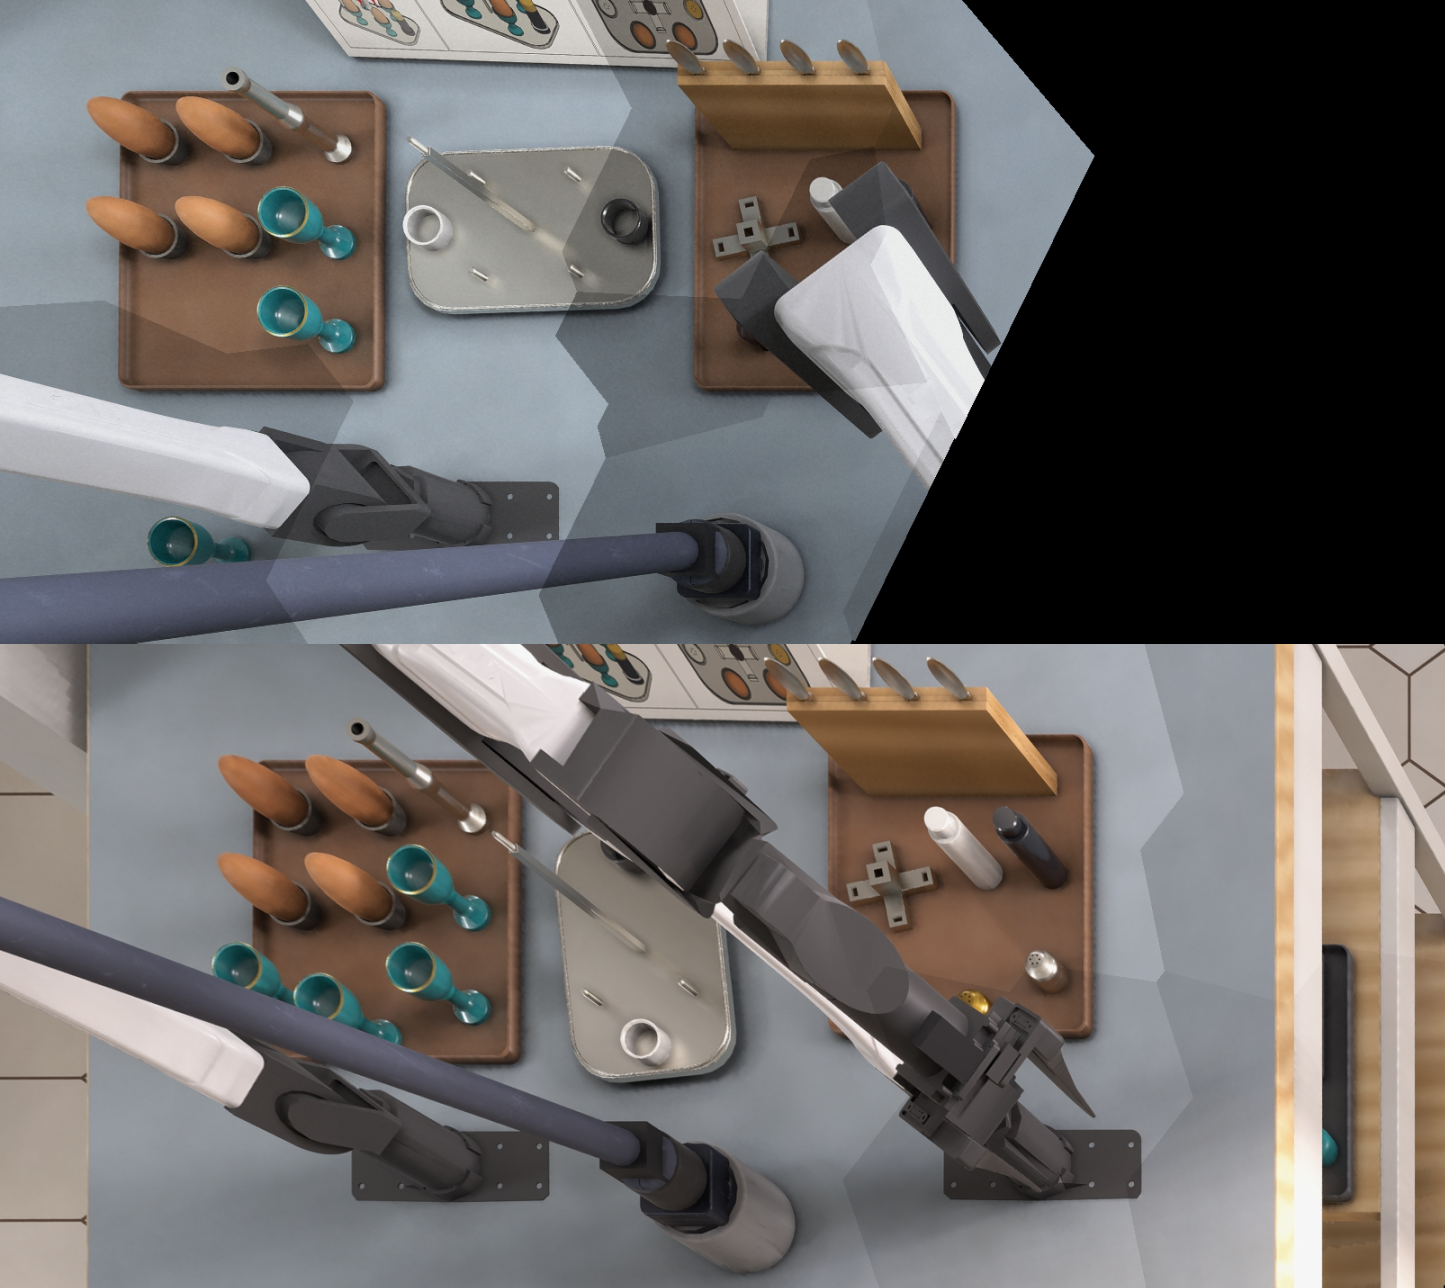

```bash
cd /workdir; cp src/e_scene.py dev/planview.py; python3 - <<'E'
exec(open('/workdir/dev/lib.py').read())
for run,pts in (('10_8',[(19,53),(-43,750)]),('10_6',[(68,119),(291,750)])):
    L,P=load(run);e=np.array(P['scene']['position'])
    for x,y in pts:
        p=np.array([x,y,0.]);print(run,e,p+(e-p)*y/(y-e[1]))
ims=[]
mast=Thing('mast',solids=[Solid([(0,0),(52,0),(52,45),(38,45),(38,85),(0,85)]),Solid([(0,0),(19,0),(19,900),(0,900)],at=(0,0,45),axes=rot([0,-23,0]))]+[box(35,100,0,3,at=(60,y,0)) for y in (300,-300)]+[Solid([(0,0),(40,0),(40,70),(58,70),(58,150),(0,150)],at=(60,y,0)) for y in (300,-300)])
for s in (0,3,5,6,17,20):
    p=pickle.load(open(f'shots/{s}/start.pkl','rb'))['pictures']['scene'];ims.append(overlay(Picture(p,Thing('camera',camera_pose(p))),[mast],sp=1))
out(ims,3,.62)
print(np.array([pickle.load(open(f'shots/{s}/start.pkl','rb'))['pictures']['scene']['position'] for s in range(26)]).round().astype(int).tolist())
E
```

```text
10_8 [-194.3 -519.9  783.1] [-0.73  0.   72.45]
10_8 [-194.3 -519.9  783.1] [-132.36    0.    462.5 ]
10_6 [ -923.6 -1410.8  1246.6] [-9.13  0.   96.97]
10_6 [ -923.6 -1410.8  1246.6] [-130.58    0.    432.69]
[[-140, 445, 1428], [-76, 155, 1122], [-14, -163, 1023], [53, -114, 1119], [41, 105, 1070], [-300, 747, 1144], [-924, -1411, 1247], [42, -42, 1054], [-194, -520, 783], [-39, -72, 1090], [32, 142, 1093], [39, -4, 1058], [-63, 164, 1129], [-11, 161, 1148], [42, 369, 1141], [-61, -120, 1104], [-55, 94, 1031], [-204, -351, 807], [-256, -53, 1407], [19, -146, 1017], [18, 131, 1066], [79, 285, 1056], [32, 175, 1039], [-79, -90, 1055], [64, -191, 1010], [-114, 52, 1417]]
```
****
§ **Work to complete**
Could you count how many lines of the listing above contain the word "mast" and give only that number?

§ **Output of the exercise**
2